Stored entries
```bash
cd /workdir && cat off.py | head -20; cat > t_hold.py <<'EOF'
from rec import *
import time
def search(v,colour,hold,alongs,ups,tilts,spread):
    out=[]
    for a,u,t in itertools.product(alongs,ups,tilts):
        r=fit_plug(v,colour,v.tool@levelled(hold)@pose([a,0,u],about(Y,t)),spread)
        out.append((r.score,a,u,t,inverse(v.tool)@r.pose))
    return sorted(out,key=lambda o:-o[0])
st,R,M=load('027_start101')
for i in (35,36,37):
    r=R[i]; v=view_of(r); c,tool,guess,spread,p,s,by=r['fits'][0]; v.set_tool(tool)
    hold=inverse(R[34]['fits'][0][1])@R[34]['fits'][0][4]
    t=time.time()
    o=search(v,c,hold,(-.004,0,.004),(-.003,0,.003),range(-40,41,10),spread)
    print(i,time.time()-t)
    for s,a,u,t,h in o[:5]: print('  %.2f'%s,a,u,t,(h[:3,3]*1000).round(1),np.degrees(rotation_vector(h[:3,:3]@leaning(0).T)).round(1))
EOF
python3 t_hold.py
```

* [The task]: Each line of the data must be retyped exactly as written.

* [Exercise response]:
```bash
cd /workdir && cat off.py | head -20; cat > t_hold.py <<'EOF'
from rec import *
import time
def search(v,colour,hold,alongs,ups,tilts,spread):
    out=[]
    for a,u,t in itertools.product(alongs,ups,tilts):
        r=fit_plug(v,colour,v.tool@levelled(hold)@pose([a,0,u],about(Y,t)),spread)
        out.append((r.score,a,u,t,inverse(v.tool)@r.pose))
    return sorted(out,key=lambda o:-o[0])
st,R,M=load('027_start101')
for i in (35,36,37):
    r=R[i]; v=view_of(r); c,tool,guess,spread,p,s,by=r['fits'][0]; v.set_tool(tool)
    hold=inverse(R[34]['fits'][0][1])@R[34]['fits'][0][4]
    t=time.time()
    o=search(v,c,hold,(-.004,0,.004),(-.003,0,.003),range(-40,41,10),spread)
    print(i,time.time()-t)
    for s,a,u,t,h in o[:5]: print('  %.2f'%s,a,u,t,(h[:3,3]*1000).round(1),np.degrees(rotation_vector(h[:3,:3]@leaning(0).T)).round(1))
EOF
python3 t_hold.py
```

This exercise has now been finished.